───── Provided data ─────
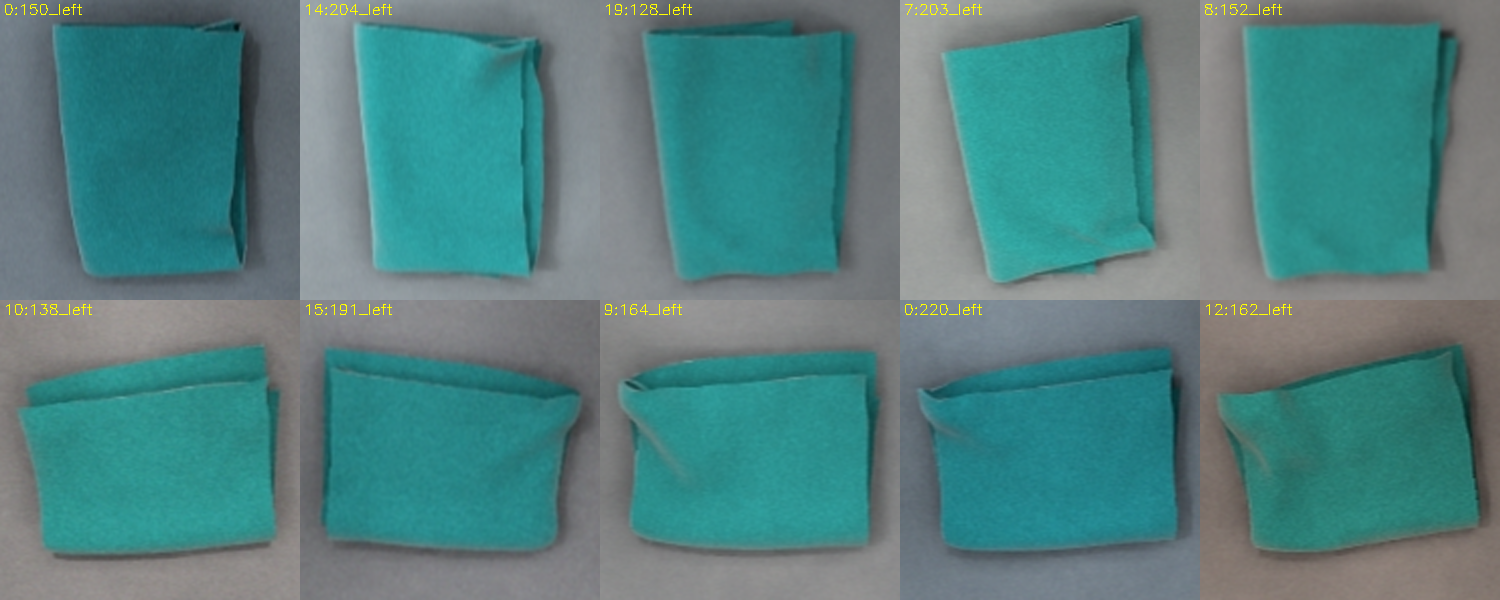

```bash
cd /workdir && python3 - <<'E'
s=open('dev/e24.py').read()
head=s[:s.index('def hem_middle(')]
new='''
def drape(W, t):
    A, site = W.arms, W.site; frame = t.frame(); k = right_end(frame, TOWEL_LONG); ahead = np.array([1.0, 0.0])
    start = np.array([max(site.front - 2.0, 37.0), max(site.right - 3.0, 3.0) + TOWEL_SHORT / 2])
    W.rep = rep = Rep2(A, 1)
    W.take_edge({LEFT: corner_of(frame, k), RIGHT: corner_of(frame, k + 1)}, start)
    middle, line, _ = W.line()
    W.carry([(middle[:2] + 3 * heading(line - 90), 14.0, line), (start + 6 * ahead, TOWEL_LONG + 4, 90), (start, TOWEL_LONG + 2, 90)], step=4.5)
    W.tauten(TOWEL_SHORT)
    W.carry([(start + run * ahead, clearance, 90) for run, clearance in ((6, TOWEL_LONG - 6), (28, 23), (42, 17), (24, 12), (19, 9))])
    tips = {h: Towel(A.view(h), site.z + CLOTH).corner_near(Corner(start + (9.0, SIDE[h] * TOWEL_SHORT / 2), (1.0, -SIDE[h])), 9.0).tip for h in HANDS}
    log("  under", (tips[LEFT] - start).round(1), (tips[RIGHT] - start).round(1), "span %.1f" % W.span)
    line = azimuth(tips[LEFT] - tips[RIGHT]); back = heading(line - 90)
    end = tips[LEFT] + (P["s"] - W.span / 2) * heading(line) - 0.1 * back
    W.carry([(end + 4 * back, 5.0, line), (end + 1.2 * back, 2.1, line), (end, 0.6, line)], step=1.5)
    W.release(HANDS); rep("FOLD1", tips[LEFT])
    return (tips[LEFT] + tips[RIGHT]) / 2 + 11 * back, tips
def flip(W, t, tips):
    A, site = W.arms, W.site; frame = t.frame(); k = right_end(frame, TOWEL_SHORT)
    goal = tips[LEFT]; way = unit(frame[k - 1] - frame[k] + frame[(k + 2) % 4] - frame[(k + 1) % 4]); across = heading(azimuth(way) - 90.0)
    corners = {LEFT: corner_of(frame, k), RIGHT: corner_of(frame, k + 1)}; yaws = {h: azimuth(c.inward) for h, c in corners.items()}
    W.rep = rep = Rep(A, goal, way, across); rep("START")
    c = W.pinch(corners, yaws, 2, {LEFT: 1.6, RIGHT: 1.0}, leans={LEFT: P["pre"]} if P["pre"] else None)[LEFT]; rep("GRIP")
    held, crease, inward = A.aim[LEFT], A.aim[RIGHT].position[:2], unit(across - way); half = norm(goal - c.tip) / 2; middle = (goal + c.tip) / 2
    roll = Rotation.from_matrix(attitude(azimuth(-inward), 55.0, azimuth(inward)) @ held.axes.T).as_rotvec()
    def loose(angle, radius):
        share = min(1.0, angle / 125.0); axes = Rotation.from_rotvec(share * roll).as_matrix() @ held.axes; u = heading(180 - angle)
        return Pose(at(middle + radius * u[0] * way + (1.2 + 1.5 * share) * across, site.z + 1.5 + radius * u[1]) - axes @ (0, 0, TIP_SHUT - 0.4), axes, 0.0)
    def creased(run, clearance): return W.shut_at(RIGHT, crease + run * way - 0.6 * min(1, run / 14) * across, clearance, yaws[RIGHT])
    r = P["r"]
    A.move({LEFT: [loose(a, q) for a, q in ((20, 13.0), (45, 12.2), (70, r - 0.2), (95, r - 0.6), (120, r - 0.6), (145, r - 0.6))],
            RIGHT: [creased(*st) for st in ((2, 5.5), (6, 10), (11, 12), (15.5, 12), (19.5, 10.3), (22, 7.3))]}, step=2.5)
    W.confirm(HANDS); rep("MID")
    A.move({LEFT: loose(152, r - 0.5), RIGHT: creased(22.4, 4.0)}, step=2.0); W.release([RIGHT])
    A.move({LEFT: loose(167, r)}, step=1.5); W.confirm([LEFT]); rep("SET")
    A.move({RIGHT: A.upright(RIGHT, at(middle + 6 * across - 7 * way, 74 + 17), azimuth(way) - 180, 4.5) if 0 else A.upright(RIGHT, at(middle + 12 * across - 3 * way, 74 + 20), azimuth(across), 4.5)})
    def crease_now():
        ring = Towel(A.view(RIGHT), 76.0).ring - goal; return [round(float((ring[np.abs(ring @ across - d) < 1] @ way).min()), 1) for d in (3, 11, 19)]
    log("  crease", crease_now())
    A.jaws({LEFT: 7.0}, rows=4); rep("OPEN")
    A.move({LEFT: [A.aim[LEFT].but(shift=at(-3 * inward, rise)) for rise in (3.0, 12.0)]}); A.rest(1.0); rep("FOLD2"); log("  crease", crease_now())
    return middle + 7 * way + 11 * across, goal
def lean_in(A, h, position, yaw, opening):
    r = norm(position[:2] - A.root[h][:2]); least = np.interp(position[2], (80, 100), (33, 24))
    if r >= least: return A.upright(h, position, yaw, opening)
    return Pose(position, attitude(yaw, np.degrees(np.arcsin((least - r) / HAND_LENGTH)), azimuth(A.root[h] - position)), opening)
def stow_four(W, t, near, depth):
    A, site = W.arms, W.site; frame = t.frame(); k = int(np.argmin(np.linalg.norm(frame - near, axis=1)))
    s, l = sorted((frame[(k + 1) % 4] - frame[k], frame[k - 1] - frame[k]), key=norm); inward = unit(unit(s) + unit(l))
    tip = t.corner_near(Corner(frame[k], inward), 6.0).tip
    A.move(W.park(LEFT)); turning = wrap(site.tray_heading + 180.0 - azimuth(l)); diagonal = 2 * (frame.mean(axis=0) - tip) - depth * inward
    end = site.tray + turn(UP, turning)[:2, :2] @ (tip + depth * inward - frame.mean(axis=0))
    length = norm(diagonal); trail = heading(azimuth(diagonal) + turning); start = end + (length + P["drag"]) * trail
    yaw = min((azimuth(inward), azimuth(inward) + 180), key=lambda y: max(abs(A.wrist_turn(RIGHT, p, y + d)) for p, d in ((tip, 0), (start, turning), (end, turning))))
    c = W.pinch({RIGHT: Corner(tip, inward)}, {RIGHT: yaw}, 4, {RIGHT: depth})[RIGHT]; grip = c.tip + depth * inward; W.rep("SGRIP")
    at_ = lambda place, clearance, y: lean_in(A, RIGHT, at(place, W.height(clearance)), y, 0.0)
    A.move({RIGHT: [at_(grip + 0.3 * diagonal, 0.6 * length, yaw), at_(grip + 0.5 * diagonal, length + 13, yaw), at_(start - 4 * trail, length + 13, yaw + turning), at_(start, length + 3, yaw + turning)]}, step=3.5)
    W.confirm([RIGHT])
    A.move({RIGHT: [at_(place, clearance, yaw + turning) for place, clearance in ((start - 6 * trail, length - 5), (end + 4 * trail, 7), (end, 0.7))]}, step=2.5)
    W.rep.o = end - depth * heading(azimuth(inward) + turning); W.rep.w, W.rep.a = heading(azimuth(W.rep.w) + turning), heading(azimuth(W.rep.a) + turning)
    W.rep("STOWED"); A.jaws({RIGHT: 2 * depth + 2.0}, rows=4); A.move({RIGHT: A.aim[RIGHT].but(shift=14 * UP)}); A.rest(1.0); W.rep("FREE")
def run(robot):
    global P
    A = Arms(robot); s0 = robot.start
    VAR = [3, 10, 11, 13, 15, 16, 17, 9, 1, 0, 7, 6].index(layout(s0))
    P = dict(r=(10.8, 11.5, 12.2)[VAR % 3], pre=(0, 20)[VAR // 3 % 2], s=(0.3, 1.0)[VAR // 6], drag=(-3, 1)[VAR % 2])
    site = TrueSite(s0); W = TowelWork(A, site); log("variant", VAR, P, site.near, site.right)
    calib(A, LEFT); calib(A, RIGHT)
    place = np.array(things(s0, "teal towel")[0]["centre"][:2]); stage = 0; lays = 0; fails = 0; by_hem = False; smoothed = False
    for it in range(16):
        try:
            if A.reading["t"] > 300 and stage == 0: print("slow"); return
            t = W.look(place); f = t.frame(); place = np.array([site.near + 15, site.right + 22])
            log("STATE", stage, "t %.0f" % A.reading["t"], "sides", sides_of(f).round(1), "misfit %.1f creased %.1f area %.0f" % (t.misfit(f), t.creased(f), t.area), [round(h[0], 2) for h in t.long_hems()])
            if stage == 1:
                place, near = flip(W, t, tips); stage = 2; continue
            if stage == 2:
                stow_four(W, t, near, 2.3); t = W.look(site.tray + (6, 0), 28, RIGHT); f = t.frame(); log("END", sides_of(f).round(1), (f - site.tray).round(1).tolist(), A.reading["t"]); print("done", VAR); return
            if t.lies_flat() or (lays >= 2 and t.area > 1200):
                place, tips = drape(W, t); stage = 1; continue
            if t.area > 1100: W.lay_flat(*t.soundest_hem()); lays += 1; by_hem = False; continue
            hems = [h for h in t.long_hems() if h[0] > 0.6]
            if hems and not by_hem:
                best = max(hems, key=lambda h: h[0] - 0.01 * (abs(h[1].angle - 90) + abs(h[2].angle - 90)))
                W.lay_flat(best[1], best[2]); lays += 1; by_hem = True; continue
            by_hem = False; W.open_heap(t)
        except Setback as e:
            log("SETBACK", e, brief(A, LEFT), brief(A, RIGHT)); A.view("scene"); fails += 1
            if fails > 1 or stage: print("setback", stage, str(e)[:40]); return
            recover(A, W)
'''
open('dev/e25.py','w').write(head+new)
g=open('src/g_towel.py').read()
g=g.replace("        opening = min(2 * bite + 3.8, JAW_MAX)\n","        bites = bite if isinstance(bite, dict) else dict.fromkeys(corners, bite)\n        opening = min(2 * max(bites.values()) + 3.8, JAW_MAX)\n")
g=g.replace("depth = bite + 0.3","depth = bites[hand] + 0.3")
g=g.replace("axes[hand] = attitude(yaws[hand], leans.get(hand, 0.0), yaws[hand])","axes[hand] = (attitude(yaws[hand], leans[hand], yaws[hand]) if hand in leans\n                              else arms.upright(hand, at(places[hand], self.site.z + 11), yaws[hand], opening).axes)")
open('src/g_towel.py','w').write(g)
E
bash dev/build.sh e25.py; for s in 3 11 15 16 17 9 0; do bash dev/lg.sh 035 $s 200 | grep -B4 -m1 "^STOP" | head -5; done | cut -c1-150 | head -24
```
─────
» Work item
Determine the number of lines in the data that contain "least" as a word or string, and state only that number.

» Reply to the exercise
3